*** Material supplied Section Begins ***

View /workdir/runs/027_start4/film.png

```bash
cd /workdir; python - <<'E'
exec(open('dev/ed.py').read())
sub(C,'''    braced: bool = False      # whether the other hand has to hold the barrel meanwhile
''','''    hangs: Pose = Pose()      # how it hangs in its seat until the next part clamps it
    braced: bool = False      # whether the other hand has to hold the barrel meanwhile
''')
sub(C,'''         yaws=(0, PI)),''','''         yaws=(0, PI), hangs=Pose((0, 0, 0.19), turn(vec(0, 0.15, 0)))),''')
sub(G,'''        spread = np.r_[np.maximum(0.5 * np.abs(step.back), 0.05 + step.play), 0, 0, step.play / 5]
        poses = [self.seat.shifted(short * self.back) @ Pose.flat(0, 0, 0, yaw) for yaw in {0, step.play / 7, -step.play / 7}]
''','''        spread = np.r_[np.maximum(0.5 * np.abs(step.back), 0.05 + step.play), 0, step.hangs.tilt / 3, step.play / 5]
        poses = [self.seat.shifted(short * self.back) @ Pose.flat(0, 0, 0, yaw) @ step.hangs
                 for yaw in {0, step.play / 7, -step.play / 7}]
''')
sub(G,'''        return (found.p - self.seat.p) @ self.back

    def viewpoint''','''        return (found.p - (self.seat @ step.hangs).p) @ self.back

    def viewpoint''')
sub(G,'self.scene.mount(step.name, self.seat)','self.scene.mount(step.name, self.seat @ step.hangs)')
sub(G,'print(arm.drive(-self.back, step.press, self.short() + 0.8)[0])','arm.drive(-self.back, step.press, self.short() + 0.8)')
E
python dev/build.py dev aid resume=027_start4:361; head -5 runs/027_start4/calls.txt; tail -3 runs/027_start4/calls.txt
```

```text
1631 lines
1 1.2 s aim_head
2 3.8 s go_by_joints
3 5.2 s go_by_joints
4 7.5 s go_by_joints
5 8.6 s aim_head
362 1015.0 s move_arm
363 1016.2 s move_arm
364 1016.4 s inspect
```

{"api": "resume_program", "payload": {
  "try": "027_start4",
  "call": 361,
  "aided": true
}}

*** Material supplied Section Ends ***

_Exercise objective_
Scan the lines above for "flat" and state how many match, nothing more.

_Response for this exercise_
2